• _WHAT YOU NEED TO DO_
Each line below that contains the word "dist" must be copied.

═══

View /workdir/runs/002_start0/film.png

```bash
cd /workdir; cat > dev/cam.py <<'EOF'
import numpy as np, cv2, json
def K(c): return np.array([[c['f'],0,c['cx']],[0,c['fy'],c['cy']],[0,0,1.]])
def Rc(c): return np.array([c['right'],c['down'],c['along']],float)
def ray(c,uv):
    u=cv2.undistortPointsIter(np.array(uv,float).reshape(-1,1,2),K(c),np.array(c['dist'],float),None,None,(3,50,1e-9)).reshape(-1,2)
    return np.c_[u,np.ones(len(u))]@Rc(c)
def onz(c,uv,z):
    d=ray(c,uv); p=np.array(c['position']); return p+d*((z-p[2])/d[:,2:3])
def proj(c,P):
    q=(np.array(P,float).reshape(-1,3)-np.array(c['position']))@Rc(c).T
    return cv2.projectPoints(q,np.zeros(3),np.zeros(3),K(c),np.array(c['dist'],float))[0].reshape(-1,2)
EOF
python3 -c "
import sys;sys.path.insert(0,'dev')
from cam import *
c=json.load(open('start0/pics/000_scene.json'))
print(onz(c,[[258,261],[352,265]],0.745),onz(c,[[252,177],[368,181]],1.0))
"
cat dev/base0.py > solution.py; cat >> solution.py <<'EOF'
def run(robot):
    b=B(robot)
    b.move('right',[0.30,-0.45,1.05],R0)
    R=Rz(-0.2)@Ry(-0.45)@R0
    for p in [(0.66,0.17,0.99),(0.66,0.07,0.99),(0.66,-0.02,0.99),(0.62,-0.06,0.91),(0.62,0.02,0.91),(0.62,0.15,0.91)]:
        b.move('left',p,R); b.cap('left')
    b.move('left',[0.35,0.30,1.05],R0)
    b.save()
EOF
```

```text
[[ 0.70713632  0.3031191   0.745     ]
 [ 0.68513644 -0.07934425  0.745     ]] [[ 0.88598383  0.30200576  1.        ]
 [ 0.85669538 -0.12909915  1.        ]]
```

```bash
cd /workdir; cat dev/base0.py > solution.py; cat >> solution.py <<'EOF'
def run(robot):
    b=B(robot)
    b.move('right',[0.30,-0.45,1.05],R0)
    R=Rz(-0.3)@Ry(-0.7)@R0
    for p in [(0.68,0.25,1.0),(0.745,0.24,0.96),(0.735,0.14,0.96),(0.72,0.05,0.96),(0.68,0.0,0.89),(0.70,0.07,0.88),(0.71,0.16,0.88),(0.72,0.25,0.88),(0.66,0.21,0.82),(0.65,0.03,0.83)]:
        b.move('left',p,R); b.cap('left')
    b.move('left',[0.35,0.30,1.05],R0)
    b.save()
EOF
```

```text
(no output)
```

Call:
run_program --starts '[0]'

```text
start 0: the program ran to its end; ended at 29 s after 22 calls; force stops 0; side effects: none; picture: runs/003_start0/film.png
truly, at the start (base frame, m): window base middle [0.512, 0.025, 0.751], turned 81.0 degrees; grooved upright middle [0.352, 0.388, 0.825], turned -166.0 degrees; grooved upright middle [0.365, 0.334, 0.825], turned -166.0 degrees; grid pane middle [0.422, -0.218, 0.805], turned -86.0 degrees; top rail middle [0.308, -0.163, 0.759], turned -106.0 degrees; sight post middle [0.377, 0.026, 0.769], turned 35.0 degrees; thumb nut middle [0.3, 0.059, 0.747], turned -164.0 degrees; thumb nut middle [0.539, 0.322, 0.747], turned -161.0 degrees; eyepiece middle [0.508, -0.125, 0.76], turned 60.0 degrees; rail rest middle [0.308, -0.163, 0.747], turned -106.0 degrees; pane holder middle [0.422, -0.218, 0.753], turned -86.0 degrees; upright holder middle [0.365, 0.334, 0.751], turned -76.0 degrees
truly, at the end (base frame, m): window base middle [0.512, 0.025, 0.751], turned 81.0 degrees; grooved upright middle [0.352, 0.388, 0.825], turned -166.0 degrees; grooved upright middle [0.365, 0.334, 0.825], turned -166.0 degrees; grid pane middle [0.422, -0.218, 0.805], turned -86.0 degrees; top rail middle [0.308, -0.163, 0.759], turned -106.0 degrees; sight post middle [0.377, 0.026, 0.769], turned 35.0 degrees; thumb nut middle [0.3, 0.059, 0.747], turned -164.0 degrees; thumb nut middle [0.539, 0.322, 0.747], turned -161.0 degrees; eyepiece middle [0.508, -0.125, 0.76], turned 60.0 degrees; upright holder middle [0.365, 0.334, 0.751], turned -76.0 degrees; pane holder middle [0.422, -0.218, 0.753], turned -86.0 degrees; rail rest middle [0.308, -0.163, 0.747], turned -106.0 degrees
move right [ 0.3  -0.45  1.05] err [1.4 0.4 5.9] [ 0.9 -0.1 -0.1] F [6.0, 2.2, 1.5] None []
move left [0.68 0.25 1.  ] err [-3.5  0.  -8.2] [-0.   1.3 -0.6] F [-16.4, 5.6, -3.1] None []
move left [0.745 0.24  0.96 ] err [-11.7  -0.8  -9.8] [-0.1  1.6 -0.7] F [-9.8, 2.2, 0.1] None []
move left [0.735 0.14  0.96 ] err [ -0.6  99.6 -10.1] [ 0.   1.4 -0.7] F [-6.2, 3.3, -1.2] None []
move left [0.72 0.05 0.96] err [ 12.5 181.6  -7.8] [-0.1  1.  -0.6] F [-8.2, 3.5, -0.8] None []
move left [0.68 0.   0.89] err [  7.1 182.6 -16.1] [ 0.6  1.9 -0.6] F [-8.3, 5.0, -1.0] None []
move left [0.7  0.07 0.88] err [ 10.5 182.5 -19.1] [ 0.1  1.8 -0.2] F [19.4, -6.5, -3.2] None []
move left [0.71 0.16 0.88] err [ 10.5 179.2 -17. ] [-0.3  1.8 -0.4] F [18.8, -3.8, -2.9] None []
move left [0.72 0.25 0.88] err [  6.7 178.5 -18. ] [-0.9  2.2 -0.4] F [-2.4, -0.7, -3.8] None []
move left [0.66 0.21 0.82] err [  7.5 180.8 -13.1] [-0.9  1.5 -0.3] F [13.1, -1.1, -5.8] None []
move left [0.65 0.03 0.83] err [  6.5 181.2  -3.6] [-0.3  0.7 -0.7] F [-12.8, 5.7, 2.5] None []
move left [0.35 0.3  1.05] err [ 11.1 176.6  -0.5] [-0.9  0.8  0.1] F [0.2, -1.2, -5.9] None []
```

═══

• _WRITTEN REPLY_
    u=cv2.undistortPointsIter(np.array(uv,float).reshape(-1,1,2),K(c),np.array(c['dist'],float),None,None,(3,50,1e-9)).reshape(-1,2)
    return cv2.projectPoints(q,np.zeros(3),np.zeros(3),K(c),np.array(c['dist'],float))[0].reshape(-1,2)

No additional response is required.